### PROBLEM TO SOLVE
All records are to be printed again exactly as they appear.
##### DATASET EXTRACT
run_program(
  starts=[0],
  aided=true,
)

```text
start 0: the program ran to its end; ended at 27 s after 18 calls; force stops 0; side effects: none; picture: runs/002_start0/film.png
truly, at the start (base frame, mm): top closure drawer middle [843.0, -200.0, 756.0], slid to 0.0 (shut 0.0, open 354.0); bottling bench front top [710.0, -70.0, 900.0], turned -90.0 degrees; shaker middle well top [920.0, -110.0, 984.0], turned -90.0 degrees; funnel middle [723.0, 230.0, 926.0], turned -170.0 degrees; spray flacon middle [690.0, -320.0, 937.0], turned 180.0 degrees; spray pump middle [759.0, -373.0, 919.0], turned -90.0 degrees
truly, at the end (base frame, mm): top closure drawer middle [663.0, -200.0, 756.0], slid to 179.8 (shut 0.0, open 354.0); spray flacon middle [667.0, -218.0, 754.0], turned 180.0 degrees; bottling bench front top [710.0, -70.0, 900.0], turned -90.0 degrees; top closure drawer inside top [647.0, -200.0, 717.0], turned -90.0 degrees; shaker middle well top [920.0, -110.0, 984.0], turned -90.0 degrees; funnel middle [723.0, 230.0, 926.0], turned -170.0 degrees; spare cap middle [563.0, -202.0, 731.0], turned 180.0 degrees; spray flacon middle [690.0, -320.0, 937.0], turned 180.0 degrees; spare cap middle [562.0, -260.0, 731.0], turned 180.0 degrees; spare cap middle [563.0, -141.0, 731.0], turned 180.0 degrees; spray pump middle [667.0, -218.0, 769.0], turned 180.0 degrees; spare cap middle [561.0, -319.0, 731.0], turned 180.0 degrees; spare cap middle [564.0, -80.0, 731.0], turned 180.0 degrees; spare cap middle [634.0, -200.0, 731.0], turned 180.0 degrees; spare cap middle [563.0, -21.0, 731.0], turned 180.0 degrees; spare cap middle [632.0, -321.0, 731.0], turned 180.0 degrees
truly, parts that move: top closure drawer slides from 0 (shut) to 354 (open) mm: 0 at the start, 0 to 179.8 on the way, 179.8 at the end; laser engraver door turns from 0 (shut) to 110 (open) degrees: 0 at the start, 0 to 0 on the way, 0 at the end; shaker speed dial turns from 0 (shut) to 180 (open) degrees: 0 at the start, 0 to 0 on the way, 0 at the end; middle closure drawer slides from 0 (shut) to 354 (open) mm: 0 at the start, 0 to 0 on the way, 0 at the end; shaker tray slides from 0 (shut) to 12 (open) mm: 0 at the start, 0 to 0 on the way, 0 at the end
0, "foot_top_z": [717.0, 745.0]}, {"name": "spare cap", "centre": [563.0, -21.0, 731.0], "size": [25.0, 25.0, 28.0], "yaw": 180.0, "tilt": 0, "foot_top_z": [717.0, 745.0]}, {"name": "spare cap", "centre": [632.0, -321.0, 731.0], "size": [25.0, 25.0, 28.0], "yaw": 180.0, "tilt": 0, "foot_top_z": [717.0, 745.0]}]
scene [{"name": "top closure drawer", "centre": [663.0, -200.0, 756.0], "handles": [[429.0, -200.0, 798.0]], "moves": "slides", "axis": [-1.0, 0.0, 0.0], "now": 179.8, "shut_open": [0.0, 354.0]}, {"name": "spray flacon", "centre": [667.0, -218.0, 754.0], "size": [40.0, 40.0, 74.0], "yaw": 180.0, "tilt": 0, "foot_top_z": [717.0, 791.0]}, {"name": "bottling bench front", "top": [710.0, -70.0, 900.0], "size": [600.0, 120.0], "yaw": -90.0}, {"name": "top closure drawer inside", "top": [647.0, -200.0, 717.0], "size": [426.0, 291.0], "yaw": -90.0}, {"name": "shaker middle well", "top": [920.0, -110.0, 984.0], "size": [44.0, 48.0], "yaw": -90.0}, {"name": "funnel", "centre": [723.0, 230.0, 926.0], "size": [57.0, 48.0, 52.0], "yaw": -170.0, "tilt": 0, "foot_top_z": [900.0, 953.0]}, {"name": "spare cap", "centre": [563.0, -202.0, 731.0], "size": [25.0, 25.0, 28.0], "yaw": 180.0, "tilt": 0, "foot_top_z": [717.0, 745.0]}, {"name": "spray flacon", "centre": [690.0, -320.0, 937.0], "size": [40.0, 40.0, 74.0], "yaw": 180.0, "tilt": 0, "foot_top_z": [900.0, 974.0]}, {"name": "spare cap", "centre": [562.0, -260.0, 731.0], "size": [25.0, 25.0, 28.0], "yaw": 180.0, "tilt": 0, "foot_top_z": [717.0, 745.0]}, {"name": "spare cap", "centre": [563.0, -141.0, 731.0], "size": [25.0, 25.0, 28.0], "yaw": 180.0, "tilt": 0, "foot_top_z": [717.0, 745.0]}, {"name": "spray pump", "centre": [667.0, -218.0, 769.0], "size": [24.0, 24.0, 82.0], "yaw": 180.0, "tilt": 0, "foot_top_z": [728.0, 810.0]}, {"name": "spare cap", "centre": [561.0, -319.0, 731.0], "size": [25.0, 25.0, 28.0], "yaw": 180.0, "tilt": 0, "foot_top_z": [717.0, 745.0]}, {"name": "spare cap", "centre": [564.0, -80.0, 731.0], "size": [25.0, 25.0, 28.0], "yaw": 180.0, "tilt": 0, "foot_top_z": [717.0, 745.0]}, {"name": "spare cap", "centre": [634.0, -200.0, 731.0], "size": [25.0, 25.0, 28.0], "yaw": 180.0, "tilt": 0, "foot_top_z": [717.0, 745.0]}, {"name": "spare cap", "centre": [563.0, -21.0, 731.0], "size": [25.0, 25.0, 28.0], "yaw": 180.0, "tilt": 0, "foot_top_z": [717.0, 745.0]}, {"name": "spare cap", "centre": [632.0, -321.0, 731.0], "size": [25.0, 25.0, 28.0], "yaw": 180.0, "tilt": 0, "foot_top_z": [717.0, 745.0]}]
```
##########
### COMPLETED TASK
run_program(
  starts=[0],
  aided=true,
)

```text
start 0: the program ran to its end; ended at 27 s after 18 calls; force stops 0; side effects: none; picture: runs/002_start0/film.png
truly, at the start (base frame, mm): top closure drawer middle [843.0, -200.0, 756.0], slid to 0.0 (shut 0.0, open 354.0); bottling bench front top [710.0, -70.0, 900.0], turned -90.0 degrees; shaker middle well top [920.0, -110.0, 984.0], turned -90.0 degrees; funnel middle [723.0, 230.0, 926.0], turned -170.0 degrees; spray flacon middle [690.0, -320.0, 937.0], turned 180.0 degrees; spray pump middle [759.0, -373.0, 919.0], turned -90.0 degrees
truly, at the end (base frame, mm): top closure drawer middle [663.0, -200.0, 756.0], slid to 179.8 (shut 0.0, open 354.0); spray flacon middle [667.0, -218.0, 754.0], turned 180.0 degrees; bottling bench front top [710.0, -70.0, 900.0], turned -90.0 degrees; top closure drawer inside top [647.0, -200.0, 717.0], turned -90.0 degrees; shaker middle well top [920.0, -110.0, 984.0], turned -90.0 degrees; funnel middle [723.0, 230.0, 926.0], turned -170.0 degrees; spare cap middle [563.0, -202.0, 731.0], turned 180.0 degrees; spray flacon middle [690.0, -320.0, 937.0], turned 180.0 degrees; spare cap middle [562.0, -260.0, 731.0], turned 180.0 degrees; spare cap middle [563.0, -141.0, 731.0], turned 180.0 degrees; spray pump middle [667.0, -218.0, 769.0], turned 180.0 degrees; spare cap middle [561.0, -319.0, 731.0], turned 180.0 degrees; spare cap middle [564.0, -80.0, 731.0], turned 180.0 degrees; spare cap middle [634.0, -200.0, 731.0], turned 180.0 degrees; spare cap middle [563.0, -21.0, 731.0], turned 180.0 degrees; spare cap middle [632.0, -321.0, 731.0], turned 180.0 degrees
truly, parts that move: top closure drawer slides from 0 (shut) to 354 (open) mm: 0 at the start, 0 to 179.8 on the way, 179.8 at the end; laser engraver door turns from 0 (shut) to 110 (open) degrees: 0 at the start, 0 to 0 on the way, 0 at the end; shaker speed dial turns from 0 (shut) to 180 (open) degrees: 0 at the start, 0 to 0 on the way, 0 at the end; middle closure drawer slides from 0 (shut) to 354 (open) mm: 0 at the start, 0 to 0 on the way, 0 at the end; shaker tray slides from 0 (shut) to 12 (open) mm: 0 at the start, 0 to 0 on the way, 0 at the end
0, "foot_top_z": [717.0, 745.0]}, {"name": "spare cap", "centre": [563.0, -21.0, 731.0], "size": [25.0, 25.0, 28.0], "yaw": 180.0, "tilt": 0, "foot_top_z": [717.0, 745.0]}, {"name": "spare cap", "centre": [632.0, -321.0, 731.0], "size": [25.0, 25.0, 28.0], "yaw": 180.0, "tilt": 0, "foot_top_z": [717.0, 745.0]}]
scene [{"name": "top closure drawer", "centre": [663.0, -200.0, 756.0], "handles": [[429.0, -200.0, 798.0]], "moves": "slides", "axis": [-1.0, 0.0, 0.0], "now": 179.8, "shut_open": [0.0, 354.0]}, {"name": "spray flacon", "centre": [667.0, -218.0, 754.0], "size": [40.0, 40.0, 74.0], "yaw": 180.0, "tilt": 0, "foot_top_z": [717.0, 791.0]}, {"name": "bottling bench front", "top": [710.0, -70.0, 900.0], "size": [600.0, 120.0], "yaw": -90.0}, {"name": "top closure drawer inside", "top": [647.0, -200.0, 717.0], "size": [426.0, 291.0], "yaw": -90.0}, {"name": "shaker middle well", "top": [920.0, -110.0, 984.0], "size": [44.0, 48.0], "yaw": -90.0}, {"name": "funnel", "centre": [723.0, 230.0, 926.0], "size": [57.0, 48.0, 52.0], "yaw": -170.0, "tilt": 0, "foot_top_z": [900.0, 953.0]}, {"name": "spare cap", "centre": [563.0, -202.0, 731.0], "size": [25.0, 25.0, 28.0], "yaw": 180.0, "tilt": 0, "foot_top_z": [717.0, 745.0]}, {"name": "spray flacon", "centre": [690.0, -320.0, 937.0], "size": [40.0, 40.0, 74.0], "yaw": 180.0, "tilt": 0, "foot_top_z": [900.0, 974.0]}, {"name": "spare cap", "centre": [562.0, -260.0, 731.0], "size": [25.0, 25.0, 28.0], "yaw": 180.0, "tilt": 0, "foot_top_z": [717.0, 745.0]}, {"name": "spare cap", "centre": [563.0, -141.0, 731.0], "size": [25.0, 25.0, 28.0], "yaw": 180.0, "tilt": 0, "foot_top_z": [717.0, 745.0]}, {"name": "spray pump", "centre": [667.0, -218.0, 769.0], "size": [24.0, 24.0, 82.0], "yaw": 180.0, "tilt": 0, "foot_top_z": [728.0, 810.0]}, {"name": "spare cap", "centre": [561.0, -319.0, 731.0], "size": [25.0, 25.0, 28.0], "yaw": 180.0, "tilt": 0, "foot_top_z": [717.0, 745.0]}, {"name": "spare cap", "centre": [564.0, -80.0, 731.0], "size": [25.0, 25.0, 28.0], "yaw": 180.0, "tilt": 0, "foot_top_z": [717.0, 745.0]}, {"name": "spare cap", "centre": [634.0, -200.0, 731.0], "size": [25.0, 25.0, 28.0], "yaw": 180.0, "tilt": 0, "foot_top_z": [717.0, 745.0]}, {"name": "spare cap", "centre": [563.0, -21.0, 731.0], "size": [25.0, 25.0, 28.0], "yaw": 180.0, "tilt": 0, "foot_top_z": [717.0, 745.0]}, {"name": "spare cap", "centre": [632.0, -321.0, 731.0], "size": [25.0, 25.0, 28.0], "yaw": 180.0, "tilt": 0, "foot_top_z": [717.0, 745.0]}]
```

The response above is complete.